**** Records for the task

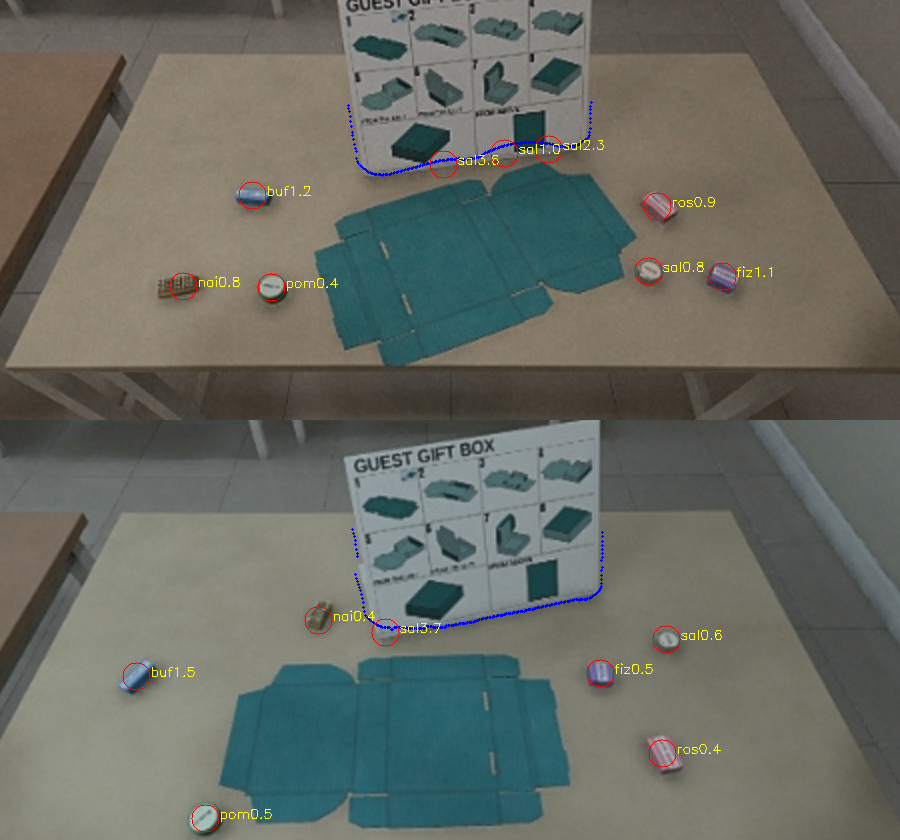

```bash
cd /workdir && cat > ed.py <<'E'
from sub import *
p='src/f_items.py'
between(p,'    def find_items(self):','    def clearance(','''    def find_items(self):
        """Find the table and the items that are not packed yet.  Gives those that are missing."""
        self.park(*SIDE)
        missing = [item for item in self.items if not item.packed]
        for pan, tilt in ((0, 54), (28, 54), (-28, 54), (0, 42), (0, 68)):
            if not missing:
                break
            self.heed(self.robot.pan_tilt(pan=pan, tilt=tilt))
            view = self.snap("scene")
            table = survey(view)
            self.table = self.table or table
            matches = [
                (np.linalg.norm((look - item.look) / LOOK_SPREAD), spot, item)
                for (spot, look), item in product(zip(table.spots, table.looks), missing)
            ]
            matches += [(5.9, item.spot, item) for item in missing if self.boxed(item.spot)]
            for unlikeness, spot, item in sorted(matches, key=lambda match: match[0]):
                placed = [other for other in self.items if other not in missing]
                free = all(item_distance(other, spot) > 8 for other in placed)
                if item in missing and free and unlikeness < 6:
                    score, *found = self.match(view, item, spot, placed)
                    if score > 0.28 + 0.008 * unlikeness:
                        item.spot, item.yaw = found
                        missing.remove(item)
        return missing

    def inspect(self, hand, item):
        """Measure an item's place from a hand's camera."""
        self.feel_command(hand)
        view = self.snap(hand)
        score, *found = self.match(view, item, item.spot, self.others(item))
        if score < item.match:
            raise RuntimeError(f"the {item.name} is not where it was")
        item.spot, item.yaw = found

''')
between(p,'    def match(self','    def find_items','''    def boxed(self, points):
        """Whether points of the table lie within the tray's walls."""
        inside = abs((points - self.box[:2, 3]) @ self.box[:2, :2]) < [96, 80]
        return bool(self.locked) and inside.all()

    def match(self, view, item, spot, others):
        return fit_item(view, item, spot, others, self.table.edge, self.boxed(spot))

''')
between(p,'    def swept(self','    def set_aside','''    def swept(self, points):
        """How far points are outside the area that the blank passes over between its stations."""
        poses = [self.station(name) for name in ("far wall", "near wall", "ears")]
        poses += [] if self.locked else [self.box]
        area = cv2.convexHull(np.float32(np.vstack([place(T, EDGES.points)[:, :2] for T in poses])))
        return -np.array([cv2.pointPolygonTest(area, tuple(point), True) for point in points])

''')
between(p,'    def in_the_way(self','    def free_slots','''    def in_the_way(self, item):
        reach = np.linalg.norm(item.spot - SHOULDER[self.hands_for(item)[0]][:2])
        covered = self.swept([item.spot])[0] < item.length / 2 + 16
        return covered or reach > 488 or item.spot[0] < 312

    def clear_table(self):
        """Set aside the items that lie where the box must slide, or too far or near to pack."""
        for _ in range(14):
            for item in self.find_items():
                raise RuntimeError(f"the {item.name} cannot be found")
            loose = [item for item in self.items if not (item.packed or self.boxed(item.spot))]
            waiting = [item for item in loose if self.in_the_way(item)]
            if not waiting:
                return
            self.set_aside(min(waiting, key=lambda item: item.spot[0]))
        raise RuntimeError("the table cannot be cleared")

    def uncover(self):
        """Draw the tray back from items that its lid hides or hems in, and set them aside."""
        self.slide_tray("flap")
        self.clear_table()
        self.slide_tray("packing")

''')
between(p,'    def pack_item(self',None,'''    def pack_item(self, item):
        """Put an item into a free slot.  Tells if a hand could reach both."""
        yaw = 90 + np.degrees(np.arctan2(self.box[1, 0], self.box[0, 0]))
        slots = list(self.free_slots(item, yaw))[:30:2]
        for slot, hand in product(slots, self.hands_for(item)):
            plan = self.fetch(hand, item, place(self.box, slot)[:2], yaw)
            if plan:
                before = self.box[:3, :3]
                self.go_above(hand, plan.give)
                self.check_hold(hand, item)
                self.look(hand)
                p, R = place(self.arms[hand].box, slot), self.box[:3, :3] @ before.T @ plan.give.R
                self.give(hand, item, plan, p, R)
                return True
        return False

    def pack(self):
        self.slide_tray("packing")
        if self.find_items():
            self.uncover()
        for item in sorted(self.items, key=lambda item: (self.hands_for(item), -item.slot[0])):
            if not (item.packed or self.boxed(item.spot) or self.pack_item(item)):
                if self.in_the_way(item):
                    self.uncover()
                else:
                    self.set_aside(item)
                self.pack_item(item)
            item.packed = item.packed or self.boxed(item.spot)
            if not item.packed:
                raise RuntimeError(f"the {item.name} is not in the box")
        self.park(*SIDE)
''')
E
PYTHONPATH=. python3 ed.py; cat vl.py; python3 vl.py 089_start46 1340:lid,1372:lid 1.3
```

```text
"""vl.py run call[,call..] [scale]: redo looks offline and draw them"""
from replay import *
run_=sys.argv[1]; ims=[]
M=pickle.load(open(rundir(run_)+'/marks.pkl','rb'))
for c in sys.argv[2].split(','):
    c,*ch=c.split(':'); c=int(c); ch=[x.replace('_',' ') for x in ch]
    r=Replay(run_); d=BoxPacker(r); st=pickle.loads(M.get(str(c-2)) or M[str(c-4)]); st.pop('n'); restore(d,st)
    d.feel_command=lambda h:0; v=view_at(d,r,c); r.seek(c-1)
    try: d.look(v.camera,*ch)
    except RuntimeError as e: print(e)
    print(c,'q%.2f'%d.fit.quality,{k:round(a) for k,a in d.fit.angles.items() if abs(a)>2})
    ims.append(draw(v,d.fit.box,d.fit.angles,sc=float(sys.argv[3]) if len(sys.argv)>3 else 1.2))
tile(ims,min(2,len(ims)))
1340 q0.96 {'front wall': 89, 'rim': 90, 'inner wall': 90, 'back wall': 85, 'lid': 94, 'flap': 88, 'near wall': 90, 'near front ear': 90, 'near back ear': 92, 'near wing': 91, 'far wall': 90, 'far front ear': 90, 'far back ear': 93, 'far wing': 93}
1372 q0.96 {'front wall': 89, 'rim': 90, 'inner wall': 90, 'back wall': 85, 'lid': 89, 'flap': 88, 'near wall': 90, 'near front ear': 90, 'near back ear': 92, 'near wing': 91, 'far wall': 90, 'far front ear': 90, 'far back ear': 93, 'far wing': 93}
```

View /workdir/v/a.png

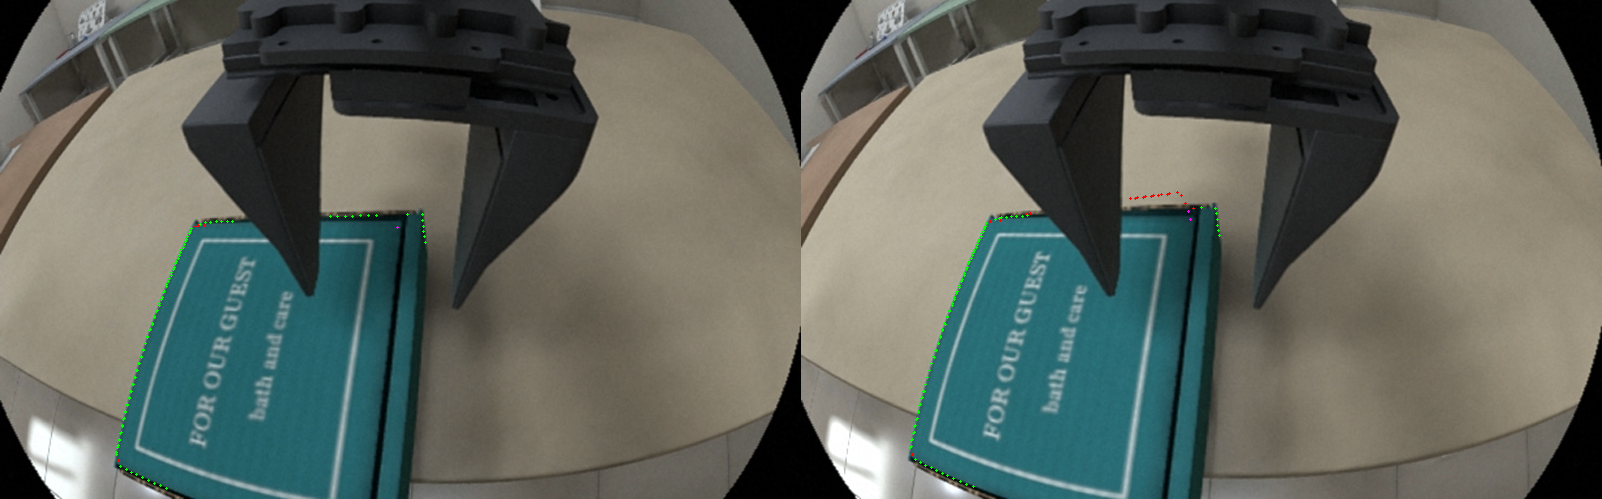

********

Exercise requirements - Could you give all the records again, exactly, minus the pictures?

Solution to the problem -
```bash
cd /workdir && cat > ed.py <<'E'
from sub import *
p='src/f_items.py'
between(p,'    def find_items(self):','    def clearance(','''    def find_items(self):
        """Find the table and the items that are not packed yet.  Gives those that are missing."""
        self.park(*SIDE)
        missing = [item for item in self.items if not item.packed]
        for pan, tilt in ((0, 54), (28, 54), (-28, 54), (0, 42), (0, 68)):
            if not missing:
                break
            self.heed(self.robot.pan_tilt(pan=pan, tilt=tilt))
            view = self.snap("scene")
            table = survey(view)
            self.table = self.table or table
            matches = [
                (np.linalg.norm((look - item.look) / LOOK_SPREAD), spot, item)
                for (spot, look), item in product(zip(table.spots, table.looks), missing)
            ]
            matches += [(5.9, item.spot, item) for item in missing if self.boxed(item.spot)]
            for unlikeness, spot, item in sorted(matches, key=lambda match: match[0]):
                placed = [other for other in self.items if other not in missing]
                free = all(item_distance(other, spot) > 8 for other in placed)
                if item in missing and free and unlikeness < 6:
                    score, *found = self.match(view, item, spot, placed)
                    if score > 0.28 + 0.008 * unlikeness:
                        item.spot, item.yaw = found
                        missing.remove(item)
        return missing

    def inspect(self, hand, item):
        """Measure an item's place from a hand's camera."""
        self.feel_command(hand)
        view = self.snap(hand)
        score, *found = self.match(view, item, item.spot, self.others(item))
        if score < item.match:
            raise RuntimeError(f"the {item.name} is not where it was")
        item.spot, item.yaw = found

''')
between(p,'    def match(self','    def find_items','''    def boxed(self, points):
        """Whether points of the table lie within the tray's walls."""
        inside = abs((points - self.box[:2, 3]) @ self.box[:2, :2]) < [96, 80]
        return bool(self.locked) and inside.all()

    def match(self, view, item, spot, others):
        return fit_item(view, item, spot, others, self.table.edge, self.boxed(spot))

''')
between(p,'    def swept(self','    def set_aside','''    def swept(self, points):
        """How far points are outside the area that the blank passes over between its stations."""
        poses = [self.station(name) for name in ("far wall", "near wall", "ears")]
        poses += [] if self.locked else [self.box]
        area = cv2.convexHull(np.float32(np.vstack([place(T, EDGES.points)[:, :2] for T in poses])))
        return -np.array([cv2.pointPolygonTest(area, tuple(point), True) for point in points])

''')
between(p,'    def in_the_way(self','    def free_slots','''    def in_the_way(self, item):
        reach = np.linalg.norm(item.spot - SHOULDER[self.hands_for(item)[0]][:2])
        covered = self.swept([item.spot])[0] < item.length / 2 + 16
        return covered or reach > 488 or item.spot[0] < 312

    def clear_table(self):
        """Set aside the items that lie where the box must slide, or too far or near to pack."""
        for _ in range(14):
            for item in self.find_items():
                raise RuntimeError(f"the {item.name} cannot be found")
            loose = [item for item in self.items if not (item.packed or self.boxed(item.spot))]
            waiting = [item for item in loose if self.in_the_way(item)]
            if not waiting:
                return
            self.set_aside(min(waiting, key=lambda item: item.spot[0]))
        raise RuntimeError("the table cannot be cleared")

    def uncover(self):
        """Draw the tray back from items that its lid hides or hems in, and set them aside."""
        self.slide_tray("flap")
        self.clear_table()
        self.slide_tray("packing")

''')
between(p,'    def pack_item(self',None,'''    def pack_item(self, item):
        """Put an item into a free slot.  Tells if a hand could reach both."""
        yaw = 90 + np.degrees(np.arctan2(self.box[1, 0], self.box[0, 0]))
        slots = list(self.free_slots(item, yaw))[:30:2]
        for slot, hand in product(slots, self.hands_for(item)):
            plan = self.fetch(hand, item, place(self.box, slot)[:2], yaw)
            if plan:
                before = self.box[:3, :3]
                self.go_above(hand, plan.give)
                self.check_hold(hand, item)
                self.look(hand)
                p, R = place(self.arms[hand].box, slot), self.box[:3, :3] @ before.T @ plan.give.R
                self.give(hand, item, plan, p, R)
                return True
        return False

    def pack(self):
        self.slide_tray("packing")
        if self.find_items():
            self.uncover()
        for item in sorted(self.items, key=lambda item: (self.hands_for(item), -item.slot[0])):
            if not (item.packed or self.boxed(item.spot) or self.pack_item(item)):
                if self.in_the_way(item):
                    self.uncover()
                else:
                    self.set_aside(item)
                self.pack_item(item)
            item.packed = item.packed or self.boxed(item.spot)
            if not item.packed:
                raise RuntimeError(f"the {item.name} is not in the box")
        self.park(*SIDE)
''')
E
PYTHONPATH=. python3 ed.py; cat vl.py; python3 vl.py 089_start46 1340:lid,1372:lid 1.3
```

```text
"""vl.py run call[,call..] [scale]: redo looks offline and draw them"""
from replay import *
run_=sys.argv[1]; ims=[]
M=pickle.load(open(rundir(run_)+'/marks.pkl','rb'))
for c in sys.argv[2].split(','):
    c,*ch=c.split(':'); c=int(c); ch=[x.replace('_',' ') for x in ch]
    r=Replay(run_); d=BoxPacker(r); st=pickle.loads(M.get(str(c-2)) or M[str(c-4)]); st.pop('n'); restore(d,st)
    d.feel_command=lambda h:0; v=view_at(d,r,c); r.seek(c-1)
    try: d.look(v.camera,*ch)
    except RuntimeError as e: print(e)
    print(c,'q%.2f'%d.fit.quality,{k:round(a) for k,a in d.fit.angles.items() if abs(a)>2})
    ims.append(draw(v,d.fit.box,d.fit.angles,sc=float(sys.argv[3]) if len(sys.argv)>3 else 1.2))
tile(ims,min(2,len(ims)))
1340 q0.96 {'front wall': 89, 'rim': 90, 'inner wall': 90, 'back wall': 85, 'lid': 94, 'flap': 88, 'near wall': 90, 'near front ear': 90, 'near back ear': 92, 'near wing': 91, 'far wall': 90, 'far front ear': 90, 'far back ear': 93, 'far wing': 93}
1372 q0.96 {'front wall': 89, 'rim': 90, 'inner wall': 90, 'back wall': 85, 'lid': 89, 'flap': 88, 'near wall': 90, 'near front ear': 90, 'near back ear': 92, 'near wing': 91, 'far wall': 90, 'far front ear': 90, 'far back ear': 93, 'far wing': 93}
```

View /workdir/v/a.png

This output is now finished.